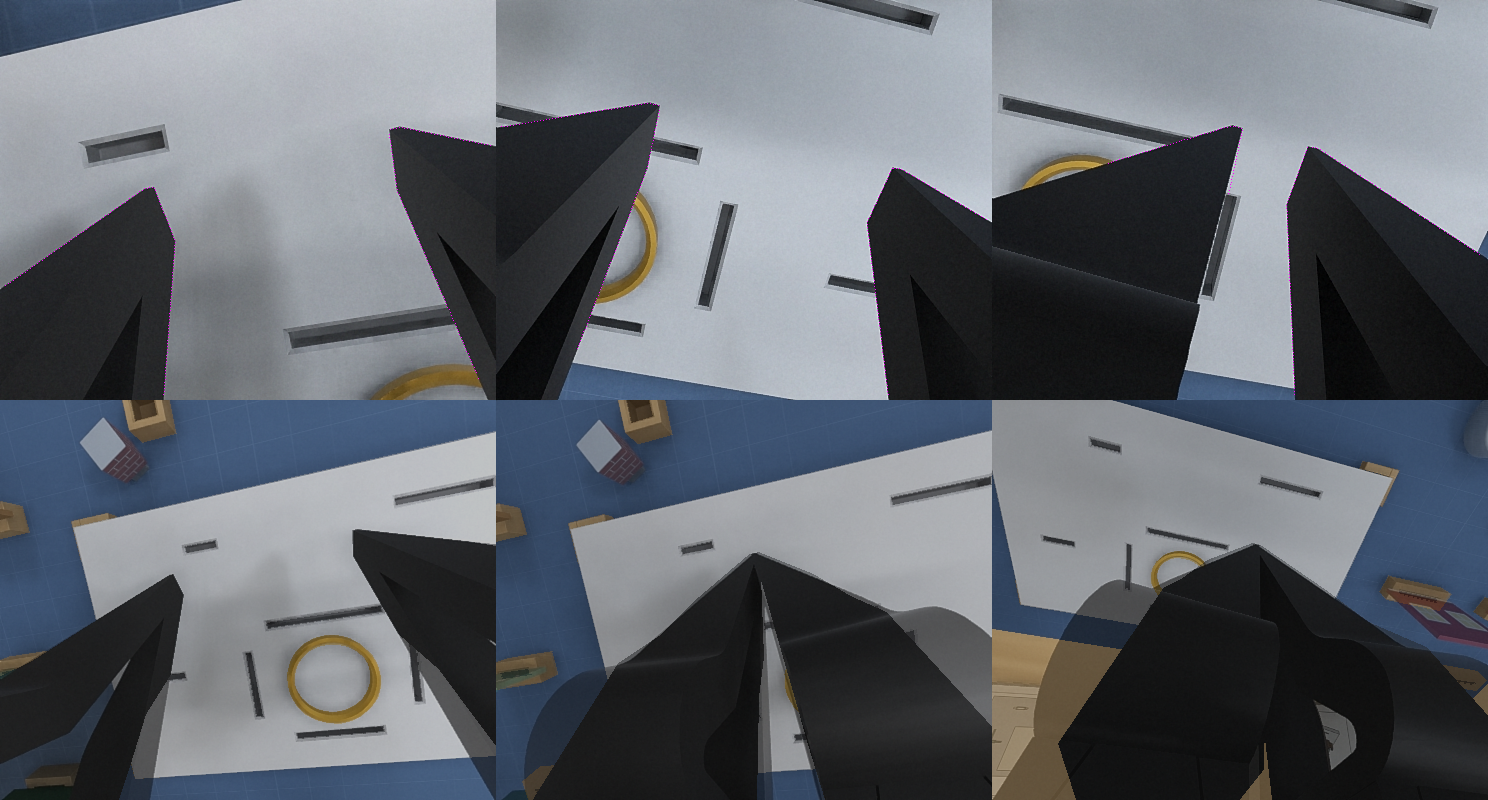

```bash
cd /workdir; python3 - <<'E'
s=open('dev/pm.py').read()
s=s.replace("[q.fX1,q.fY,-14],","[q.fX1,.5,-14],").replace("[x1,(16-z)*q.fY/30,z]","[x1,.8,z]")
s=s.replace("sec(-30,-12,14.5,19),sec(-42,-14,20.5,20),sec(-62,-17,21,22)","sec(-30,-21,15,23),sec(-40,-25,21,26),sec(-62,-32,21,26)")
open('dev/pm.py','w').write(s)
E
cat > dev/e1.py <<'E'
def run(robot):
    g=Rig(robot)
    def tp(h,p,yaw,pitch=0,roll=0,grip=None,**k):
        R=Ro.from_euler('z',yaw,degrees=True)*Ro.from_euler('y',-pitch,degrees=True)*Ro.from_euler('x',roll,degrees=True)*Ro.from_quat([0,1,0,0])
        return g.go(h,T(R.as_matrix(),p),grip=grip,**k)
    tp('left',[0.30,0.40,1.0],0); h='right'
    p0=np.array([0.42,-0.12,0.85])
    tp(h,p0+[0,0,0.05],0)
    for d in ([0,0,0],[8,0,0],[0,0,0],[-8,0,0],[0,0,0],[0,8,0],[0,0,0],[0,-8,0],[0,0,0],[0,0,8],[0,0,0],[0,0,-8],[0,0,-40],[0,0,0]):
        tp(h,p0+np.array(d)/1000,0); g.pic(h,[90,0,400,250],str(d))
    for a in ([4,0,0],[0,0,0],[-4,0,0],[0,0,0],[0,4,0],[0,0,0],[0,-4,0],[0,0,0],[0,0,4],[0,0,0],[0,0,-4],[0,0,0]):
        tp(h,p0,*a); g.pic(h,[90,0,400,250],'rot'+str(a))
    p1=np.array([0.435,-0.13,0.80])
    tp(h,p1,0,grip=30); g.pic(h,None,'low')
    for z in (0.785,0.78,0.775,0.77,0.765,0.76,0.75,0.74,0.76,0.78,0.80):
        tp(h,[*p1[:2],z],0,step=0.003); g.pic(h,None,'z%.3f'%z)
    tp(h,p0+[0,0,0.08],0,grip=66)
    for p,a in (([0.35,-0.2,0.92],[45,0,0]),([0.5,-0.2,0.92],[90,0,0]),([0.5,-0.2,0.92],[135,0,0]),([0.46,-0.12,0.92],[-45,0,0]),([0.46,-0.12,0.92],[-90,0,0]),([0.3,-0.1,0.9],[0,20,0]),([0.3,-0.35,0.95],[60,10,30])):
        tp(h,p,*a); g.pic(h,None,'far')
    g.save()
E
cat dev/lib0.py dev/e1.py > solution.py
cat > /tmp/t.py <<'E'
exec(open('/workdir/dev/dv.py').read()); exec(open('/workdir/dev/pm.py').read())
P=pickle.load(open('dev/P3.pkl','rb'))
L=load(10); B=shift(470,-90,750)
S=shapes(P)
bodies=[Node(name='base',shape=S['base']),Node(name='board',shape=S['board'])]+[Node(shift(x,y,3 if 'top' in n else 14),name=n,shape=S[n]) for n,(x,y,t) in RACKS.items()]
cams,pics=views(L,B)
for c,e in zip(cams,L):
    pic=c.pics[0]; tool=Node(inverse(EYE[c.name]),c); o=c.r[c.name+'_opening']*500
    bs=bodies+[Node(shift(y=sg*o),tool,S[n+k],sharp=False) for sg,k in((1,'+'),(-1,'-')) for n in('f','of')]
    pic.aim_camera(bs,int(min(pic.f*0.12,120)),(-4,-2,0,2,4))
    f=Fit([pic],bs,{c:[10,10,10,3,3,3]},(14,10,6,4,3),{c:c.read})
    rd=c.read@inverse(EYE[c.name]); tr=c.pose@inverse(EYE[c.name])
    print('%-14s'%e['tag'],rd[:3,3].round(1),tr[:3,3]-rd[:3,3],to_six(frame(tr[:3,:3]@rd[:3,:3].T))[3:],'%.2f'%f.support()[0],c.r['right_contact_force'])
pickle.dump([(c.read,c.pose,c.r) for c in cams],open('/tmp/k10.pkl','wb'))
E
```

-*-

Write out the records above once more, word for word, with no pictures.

```bash
cd /workdir; python3 - <<'E'
s=open('dev/pm.py').read()
s=s.replace("[q.fX1,q.fY,-14],","[q.fX1,.5,-14],").replace("[x1,(16-z)*q.fY/30,z]","[x1,.8,z]")
s=s.replace("sec(-30,-12,14.5,19),sec(-42,-14,20.5,20),sec(-62,-17,21,22)","sec(-30,-21,15,23),sec(-40,-25,21,26),sec(-62,-32,21,26)")
open('dev/pm.py','w').write(s)
E
cat > dev/e1.py <<'E'
def run(robot):
    g=Rig(robot)
    def tp(h,p,yaw,pitch=0,roll=0,grip=None,**k):
        R=Ro.from_euler('z',yaw,degrees=True)*Ro.from_euler('y',-pitch,degrees=True)*Ro.from_euler('x',roll,degrees=True)*Ro.from_quat([0,1,0,0])
        return g.go(h,T(R.as_matrix(),p),grip=grip,**k)
    tp('left',[0.30,0.40,1.0],0); h='right'
    p0=np.array([0.42,-0.12,0.85])
    tp(h,p0+[0,0,0.05],0)
    for d in ([0,0,0],[8,0,0],[0,0,0],[-8,0,0],[0,0,0],[0,8,0],[0,0,0],[0,-8,0],[0,0,0],[0,0,8],[0,0,0],[0,0,-8],[0,0,-40],[0,0,0]):
        tp(h,p0+np.array(d)/1000,0); g.pic(h,[90,0,400,250],str(d))
    for a in ([4,0,0],[0,0,0],[-4,0,0],[0,0,0],[0,4,0],[0,0,0],[0,-4,0],[0,0,0],[0,0,4],[0,0,0],[0,0,-4],[0,0,0]):
        tp(h,p0,*a); g.pic(h,[90,0,400,250],'rot'+str(a))
    p1=np.array([0.435,-0.13,0.80])
    tp(h,p1,0,grip=30); g.pic(h,None,'low')
    for z in (0.785,0.78,0.775,0.77,0.765,0.76,0.75,0.74,0.76,0.78,0.80):
        tp(h,[*p1[:2],z],0,step=0.003); g.pic(h,None,'z%.3f'%z)
    tp(h,p0+[0,0,0.08],0,grip=66)
    for p,a in (([0.35,-0.2,0.92],[45,0,0]),([0.5,-0.2,0.92],[90,0,0]),([0.5,-0.2,0.92],[135,0,0]),([0.46,-0.12,0.92],[-45,0,0]),([0.46,-0.12,0.92],[-90,0,0]),([0.3,-0.1,0.9],[0,20,0]),([0.3,-0.35,0.95],[60,10,30])):
        tp(h,p,*a); g.pic(h,None,'far')
    g.save()
E
cat dev/lib0.py dev/e1.py > solution.py
cat > /tmp/t.py <<'E'
exec(open('/workdir/dev/dv.py').read()); exec(open('/workdir/dev/pm.py').read())
P=pickle.load(open('dev/P3.pkl','rb'))
L=load(10); B=shift(470,-90,750)
S=shapes(P)
bodies=[Node(name='base',shape=S['base']),Node(name='board',shape=S['board'])]+[Node(shift(x,y,3 if 'top' in n else 14),name=n,shape=S[n]) for n,(x,y,t) in RACKS.items()]
cams,pics=views(L,B)
for c,e in zip(cams,L):
    pic=c.pics[0]; tool=Node(inverse(EYE[c.name]),c); o=c.r[c.name+'_opening']*500
    bs=bodies+[Node(shift(y=sg*o),tool,S[n+k],sharp=False) for sg,k in((1,'+'),(-1,'-')) for n in('f','of')]
    pic.aim_camera(bs,int(min(pic.f*0.12,120)),(-4,-2,0,2,4))
    f=Fit([pic],bs,{c:[10,10,10,3,3,3]},(14,10,6,4,3),{c:c.read})
    rd=c.read@inverse(EYE[c.name]); tr=c.pose@inverse(EYE[c.name])
    print('%-14s'%e['tag'],rd[:3,3].round(1),tr[:3,3]-rd[:3,3],to_six(frame(tr[:3,:3]@rd[:3,:3].T))[3:],'%.2f'%f.support()[0],c.r['right_contact_force'])
pickle.dump([(c.read,c.pose,c.r) for c in cams],open('/tmp/k10.pkl','wb'))
E
```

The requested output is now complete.